Abstract:
4-Hydroxyphenylpyruvate dioxygenase (HPPD) has attracted increasing attention as a target for treating type I tyrosinemia and other diseases with defects in tyrosine catabolism. Only one commercial drug, 2-(2-nitro-4-trifluoromethylbenzoyl)-1, 3-cyclohexanedione (NTBC), clinically treat type I tyrosinemia, but show some severe side effects in clinical application. Here, we determined the structure of human HPPD-NTBC complex, and developed new pyrazole-benzothiadiazole 2,2-dioxide hybrids from the binding of NTBC. These compounds showed improved inhibition against human HPPD, among which compound a10 was the most active candidate.
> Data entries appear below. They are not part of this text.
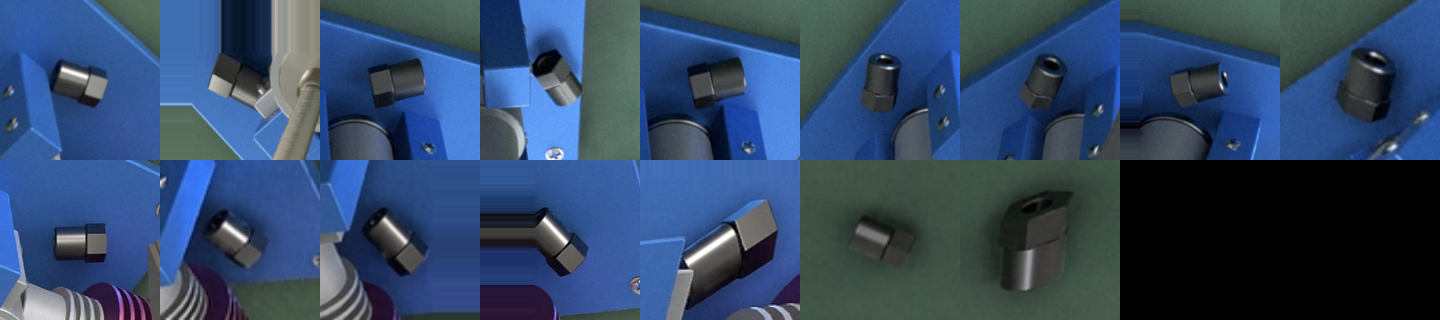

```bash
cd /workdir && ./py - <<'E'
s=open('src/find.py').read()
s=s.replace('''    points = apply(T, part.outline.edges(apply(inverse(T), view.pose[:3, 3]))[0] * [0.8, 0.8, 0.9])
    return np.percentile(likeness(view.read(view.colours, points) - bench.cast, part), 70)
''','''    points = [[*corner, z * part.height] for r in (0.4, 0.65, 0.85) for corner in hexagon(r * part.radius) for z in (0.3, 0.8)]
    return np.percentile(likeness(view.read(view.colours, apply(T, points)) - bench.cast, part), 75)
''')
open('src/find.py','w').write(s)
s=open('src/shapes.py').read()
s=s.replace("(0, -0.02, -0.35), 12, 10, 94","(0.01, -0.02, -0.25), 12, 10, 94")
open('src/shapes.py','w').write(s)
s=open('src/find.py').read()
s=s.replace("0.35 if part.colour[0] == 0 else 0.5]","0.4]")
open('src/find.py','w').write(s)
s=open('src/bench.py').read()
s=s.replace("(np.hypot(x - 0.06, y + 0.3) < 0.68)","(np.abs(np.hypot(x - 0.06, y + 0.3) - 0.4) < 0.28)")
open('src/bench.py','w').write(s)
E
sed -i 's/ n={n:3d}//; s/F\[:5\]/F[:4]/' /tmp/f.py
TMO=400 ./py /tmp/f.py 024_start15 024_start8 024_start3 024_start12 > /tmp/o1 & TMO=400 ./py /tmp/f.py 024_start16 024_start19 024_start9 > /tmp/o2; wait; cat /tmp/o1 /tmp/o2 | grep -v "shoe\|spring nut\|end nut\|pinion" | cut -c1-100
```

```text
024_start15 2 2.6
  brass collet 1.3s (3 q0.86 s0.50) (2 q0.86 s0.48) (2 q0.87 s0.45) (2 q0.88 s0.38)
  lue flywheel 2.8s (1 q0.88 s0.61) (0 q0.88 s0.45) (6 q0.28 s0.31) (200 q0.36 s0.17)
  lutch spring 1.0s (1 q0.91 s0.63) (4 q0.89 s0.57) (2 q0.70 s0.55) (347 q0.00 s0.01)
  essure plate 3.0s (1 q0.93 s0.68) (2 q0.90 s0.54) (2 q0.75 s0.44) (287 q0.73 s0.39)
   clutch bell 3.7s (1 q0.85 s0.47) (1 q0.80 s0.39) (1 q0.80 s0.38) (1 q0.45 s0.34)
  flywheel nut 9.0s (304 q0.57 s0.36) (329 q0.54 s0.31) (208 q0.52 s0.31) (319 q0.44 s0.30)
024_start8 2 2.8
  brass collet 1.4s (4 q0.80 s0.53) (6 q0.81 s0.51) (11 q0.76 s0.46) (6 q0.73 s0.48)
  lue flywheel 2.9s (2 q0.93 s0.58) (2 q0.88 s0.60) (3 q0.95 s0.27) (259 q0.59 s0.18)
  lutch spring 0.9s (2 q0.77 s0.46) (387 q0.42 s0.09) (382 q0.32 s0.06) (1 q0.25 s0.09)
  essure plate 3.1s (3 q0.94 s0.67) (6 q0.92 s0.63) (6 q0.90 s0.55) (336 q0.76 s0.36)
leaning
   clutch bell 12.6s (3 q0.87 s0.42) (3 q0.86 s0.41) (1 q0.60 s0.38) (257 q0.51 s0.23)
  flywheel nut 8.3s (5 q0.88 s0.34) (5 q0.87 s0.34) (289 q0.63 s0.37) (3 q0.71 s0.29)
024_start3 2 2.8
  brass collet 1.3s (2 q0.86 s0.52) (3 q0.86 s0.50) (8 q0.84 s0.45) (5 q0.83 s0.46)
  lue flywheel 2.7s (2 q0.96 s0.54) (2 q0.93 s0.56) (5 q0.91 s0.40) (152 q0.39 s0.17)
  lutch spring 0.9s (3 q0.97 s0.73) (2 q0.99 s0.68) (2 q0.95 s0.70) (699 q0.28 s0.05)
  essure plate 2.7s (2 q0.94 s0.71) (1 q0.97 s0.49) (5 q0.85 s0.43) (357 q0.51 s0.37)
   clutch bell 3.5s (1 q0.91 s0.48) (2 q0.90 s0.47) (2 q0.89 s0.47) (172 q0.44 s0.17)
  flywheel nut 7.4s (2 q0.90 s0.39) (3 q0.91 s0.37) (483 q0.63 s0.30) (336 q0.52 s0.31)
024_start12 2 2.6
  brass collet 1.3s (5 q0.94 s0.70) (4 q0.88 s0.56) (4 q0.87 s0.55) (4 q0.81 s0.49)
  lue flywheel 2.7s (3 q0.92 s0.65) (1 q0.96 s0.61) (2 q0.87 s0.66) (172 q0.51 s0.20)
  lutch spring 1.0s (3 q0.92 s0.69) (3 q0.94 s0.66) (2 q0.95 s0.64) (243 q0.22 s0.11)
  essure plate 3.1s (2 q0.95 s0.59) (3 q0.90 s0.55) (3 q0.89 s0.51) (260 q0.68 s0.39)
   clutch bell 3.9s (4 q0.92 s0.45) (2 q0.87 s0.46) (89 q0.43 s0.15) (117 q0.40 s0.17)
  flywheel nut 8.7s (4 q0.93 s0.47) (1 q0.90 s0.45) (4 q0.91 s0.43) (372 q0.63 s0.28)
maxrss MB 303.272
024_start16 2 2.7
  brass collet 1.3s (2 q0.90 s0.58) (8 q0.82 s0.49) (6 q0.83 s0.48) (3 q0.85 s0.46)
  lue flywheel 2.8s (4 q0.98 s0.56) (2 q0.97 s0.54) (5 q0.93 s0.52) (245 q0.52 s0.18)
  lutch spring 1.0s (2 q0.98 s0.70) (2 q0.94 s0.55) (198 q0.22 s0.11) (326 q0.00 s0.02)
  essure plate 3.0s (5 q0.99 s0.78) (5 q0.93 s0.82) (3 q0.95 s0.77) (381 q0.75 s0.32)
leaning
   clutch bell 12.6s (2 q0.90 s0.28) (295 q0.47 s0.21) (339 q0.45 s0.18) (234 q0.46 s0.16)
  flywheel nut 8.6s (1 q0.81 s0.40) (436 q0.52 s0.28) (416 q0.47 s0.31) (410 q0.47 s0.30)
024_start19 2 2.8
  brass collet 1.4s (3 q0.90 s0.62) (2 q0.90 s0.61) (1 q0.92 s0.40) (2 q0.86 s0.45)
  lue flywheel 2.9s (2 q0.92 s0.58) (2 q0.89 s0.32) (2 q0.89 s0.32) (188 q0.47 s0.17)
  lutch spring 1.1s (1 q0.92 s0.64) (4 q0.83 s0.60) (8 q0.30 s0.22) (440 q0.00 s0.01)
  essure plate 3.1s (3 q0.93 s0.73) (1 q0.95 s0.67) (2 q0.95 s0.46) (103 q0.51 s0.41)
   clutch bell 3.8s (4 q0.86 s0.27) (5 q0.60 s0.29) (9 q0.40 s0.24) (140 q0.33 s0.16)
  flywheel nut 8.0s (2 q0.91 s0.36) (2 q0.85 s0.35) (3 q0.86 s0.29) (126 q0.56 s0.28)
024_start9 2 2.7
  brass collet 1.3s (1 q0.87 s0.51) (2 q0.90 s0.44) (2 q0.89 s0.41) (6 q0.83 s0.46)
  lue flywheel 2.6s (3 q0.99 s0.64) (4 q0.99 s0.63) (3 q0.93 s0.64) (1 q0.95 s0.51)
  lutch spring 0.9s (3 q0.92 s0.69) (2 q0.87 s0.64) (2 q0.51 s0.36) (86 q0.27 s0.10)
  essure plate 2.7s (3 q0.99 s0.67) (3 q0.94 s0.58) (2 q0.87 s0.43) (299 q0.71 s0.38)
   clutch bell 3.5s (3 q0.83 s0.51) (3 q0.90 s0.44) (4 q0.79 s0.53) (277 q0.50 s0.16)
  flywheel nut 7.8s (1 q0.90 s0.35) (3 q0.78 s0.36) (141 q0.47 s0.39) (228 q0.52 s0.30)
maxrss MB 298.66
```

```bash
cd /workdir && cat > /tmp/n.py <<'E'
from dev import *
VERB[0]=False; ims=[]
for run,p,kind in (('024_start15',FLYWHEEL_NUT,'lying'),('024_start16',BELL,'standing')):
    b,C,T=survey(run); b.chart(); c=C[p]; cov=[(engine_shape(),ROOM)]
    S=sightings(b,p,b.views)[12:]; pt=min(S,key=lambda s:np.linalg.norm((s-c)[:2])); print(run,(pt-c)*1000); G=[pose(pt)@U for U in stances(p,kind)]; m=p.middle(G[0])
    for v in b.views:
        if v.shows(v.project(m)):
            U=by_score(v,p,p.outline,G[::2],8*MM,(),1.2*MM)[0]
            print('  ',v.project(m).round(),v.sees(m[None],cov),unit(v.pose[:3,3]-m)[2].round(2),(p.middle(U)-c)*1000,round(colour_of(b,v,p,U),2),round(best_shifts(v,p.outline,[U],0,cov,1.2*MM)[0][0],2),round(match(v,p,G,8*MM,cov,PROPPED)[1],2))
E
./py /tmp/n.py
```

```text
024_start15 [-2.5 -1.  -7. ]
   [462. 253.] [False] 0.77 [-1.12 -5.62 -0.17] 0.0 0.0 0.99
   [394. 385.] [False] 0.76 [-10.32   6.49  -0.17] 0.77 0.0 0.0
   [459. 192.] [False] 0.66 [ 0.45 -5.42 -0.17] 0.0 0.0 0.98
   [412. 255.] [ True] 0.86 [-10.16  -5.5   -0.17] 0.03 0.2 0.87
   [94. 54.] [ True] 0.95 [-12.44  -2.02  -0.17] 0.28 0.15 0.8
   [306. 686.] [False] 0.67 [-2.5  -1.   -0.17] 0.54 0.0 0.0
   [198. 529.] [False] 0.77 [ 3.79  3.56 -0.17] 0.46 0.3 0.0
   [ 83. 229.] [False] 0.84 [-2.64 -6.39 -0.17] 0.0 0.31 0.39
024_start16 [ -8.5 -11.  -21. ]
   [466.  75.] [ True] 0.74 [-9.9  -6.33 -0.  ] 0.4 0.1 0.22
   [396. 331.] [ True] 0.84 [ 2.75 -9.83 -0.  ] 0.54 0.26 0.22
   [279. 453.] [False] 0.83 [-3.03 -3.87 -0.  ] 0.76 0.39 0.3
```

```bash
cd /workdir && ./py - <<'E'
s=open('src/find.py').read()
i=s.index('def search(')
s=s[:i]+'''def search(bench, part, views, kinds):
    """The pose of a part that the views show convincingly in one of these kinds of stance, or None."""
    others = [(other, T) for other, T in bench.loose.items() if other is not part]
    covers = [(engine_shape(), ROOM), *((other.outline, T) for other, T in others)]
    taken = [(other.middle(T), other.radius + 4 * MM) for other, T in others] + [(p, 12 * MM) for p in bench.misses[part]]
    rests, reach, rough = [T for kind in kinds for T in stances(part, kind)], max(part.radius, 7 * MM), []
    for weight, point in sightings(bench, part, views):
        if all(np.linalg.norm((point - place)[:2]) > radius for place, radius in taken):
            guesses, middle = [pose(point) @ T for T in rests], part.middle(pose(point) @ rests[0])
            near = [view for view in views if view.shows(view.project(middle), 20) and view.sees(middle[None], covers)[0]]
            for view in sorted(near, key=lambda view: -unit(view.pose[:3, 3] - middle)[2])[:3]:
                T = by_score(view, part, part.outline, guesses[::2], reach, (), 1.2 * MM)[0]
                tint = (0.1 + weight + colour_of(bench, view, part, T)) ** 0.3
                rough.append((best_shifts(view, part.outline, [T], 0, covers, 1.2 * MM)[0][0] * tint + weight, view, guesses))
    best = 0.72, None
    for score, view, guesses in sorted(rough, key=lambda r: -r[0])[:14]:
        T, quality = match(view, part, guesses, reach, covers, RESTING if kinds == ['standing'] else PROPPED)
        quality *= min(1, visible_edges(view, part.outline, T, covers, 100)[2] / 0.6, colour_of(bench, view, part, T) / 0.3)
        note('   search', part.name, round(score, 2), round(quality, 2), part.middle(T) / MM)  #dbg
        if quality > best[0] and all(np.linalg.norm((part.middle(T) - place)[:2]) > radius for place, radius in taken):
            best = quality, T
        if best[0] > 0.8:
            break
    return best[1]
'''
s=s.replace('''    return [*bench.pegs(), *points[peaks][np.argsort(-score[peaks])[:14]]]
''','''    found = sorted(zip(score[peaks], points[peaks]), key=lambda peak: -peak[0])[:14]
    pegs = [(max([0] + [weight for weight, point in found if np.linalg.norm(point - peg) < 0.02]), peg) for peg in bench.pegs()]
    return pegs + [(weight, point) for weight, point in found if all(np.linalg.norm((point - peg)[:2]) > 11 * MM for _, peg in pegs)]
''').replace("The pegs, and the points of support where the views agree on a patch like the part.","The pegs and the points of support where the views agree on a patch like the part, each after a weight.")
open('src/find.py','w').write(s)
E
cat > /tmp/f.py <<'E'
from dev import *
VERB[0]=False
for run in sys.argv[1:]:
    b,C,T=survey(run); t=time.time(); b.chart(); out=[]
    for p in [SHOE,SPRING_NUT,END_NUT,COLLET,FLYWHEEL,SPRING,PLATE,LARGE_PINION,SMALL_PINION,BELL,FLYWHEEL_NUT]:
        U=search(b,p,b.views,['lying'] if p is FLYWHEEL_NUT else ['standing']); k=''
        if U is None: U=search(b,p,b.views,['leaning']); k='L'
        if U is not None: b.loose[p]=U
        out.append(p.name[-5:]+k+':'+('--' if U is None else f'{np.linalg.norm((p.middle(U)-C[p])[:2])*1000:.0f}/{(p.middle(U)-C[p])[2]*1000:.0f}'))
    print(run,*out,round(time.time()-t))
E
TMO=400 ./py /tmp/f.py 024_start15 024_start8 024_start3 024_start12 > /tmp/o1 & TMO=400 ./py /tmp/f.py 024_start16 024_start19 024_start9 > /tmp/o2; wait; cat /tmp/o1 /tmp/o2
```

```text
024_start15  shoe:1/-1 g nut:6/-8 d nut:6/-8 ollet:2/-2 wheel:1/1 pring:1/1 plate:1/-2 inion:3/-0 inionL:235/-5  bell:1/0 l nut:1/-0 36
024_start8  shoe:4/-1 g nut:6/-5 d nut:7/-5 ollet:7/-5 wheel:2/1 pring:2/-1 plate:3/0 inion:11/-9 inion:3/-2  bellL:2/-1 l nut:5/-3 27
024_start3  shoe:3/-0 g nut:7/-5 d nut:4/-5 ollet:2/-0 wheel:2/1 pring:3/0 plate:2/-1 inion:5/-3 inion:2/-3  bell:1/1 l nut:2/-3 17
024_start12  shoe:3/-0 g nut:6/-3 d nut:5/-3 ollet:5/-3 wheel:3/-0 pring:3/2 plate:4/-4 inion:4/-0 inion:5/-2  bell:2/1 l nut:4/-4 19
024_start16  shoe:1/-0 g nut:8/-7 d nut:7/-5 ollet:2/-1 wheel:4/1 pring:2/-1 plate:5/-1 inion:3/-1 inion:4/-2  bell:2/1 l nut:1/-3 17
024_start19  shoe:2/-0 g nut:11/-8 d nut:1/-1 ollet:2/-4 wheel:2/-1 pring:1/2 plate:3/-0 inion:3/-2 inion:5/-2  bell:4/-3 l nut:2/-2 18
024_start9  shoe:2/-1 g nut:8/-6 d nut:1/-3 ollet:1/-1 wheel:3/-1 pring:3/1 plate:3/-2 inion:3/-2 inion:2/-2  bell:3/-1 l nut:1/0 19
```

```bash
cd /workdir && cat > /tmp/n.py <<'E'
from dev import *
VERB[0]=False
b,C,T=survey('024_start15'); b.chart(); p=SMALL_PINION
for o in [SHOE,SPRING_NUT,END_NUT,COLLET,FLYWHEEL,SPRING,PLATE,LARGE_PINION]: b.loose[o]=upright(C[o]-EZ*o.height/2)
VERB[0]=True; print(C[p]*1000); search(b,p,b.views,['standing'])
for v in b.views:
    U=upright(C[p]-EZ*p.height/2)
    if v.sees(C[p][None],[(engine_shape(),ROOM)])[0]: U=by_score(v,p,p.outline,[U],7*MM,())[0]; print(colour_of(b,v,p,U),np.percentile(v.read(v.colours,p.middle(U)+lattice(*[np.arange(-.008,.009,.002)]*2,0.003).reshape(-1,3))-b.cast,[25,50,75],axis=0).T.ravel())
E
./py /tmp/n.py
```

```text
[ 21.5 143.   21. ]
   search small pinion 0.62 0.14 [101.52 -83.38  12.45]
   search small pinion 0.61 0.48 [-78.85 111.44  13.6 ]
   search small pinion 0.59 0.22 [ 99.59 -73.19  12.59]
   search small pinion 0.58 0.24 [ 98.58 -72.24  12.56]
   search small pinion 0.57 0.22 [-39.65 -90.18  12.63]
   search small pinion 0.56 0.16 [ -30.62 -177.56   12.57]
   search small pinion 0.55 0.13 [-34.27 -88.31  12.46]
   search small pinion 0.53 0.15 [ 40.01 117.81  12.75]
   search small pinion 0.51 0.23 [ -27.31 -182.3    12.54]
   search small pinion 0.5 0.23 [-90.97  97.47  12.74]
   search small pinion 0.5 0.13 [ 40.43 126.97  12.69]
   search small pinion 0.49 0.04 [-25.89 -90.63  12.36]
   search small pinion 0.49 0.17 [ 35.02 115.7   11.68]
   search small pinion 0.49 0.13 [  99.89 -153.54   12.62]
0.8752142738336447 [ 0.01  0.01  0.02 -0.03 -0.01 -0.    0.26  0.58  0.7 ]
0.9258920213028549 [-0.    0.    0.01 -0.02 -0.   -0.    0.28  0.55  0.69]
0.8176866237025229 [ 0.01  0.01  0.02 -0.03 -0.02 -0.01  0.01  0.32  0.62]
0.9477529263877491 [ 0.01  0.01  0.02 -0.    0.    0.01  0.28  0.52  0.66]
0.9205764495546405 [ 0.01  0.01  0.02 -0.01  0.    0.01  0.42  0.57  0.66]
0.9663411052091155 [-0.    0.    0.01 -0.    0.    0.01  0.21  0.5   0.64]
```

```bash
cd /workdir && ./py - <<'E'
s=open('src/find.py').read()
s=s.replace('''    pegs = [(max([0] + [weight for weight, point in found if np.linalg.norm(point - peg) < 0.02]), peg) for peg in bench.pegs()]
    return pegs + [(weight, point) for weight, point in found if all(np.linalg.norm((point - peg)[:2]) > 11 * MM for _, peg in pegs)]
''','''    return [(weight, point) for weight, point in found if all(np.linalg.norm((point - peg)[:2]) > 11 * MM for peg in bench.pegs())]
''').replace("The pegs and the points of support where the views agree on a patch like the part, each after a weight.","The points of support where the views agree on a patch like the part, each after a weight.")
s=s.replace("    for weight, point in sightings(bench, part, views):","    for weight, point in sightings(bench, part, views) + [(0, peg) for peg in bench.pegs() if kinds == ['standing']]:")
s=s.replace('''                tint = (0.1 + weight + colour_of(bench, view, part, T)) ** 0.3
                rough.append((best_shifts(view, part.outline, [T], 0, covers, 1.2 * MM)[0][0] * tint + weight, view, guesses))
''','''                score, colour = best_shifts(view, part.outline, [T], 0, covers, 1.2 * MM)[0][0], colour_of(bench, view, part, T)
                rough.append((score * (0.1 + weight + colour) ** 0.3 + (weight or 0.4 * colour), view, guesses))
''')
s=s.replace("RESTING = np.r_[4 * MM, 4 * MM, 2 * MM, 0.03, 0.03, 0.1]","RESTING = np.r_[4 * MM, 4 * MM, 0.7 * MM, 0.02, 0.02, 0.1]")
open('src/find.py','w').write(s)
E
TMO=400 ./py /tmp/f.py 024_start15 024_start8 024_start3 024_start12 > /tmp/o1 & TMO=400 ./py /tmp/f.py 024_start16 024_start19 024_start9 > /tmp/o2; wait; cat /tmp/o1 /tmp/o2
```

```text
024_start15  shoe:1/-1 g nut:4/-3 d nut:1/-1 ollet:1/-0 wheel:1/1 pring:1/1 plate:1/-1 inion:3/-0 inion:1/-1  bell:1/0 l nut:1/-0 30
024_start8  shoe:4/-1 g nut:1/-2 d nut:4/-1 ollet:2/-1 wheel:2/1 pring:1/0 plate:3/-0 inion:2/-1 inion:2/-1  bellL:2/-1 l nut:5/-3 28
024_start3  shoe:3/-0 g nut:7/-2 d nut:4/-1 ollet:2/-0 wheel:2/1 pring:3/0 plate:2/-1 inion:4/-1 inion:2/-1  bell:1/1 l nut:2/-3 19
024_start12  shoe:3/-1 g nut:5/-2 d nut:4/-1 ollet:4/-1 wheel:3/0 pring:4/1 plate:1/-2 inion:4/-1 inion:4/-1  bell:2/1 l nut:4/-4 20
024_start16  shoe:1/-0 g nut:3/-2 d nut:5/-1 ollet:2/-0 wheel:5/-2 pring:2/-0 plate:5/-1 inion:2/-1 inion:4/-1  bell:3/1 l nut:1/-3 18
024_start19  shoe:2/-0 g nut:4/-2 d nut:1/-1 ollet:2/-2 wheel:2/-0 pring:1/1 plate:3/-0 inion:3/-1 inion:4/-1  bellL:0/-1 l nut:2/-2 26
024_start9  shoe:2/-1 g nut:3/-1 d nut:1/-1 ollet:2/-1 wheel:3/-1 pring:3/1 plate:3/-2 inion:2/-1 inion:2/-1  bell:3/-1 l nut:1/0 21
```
The Absorption Distribution Metabolism Excretion Toxicity (ADMET) predicted properties suggested that a10 had good druggability, and was with lower toxicity than NTBC. The structure comparison between inhibitor-bound and ligand-free form human HPPD showed a large conformational change of the C-terminal helix. Furthermore, the loop 1 and α7 helix were found adopting different conformations to assist the gating of the cavity, which explains the gating mechanism of human HPPD.
摘要:
4-羟基苯基丙酮酸双加氧酶(HPPD)作为治疗I型酪氨酸血症和其他酪氨酸分解代谢缺陷疾病的靶标引起了越来越多的关注。只有一种商业药物,2-(2-硝基-4-三氟甲基苯甲酰基)-1,3-环己二酮(NTBC),临床治疗I型酪氨酸血症,但在临床应用中表现出一些严重的副作用。这里,我们确定了人类HPPD-NTBC复合物的结构,并从NTBC的结合中开发了新的吡唑-苯并噻二唑2,2-二氧化杂化物。这些化合物显示出对人类HPPD的改善抑制,其中化合物a10是最活跃的候选化合物。吸收分布代谢排泄毒性(ADMET)预测特性表明,a10具有良好的成药能力,毒性低于NTBC。抑制剂结合和无配体形式的人HPPD之间的结构比较显示C末端螺旋的大构象变化。此外,发现环1和α7螺旋采用不同的构象来辅助腔的门控,这解释了人类HPPD的门控机制。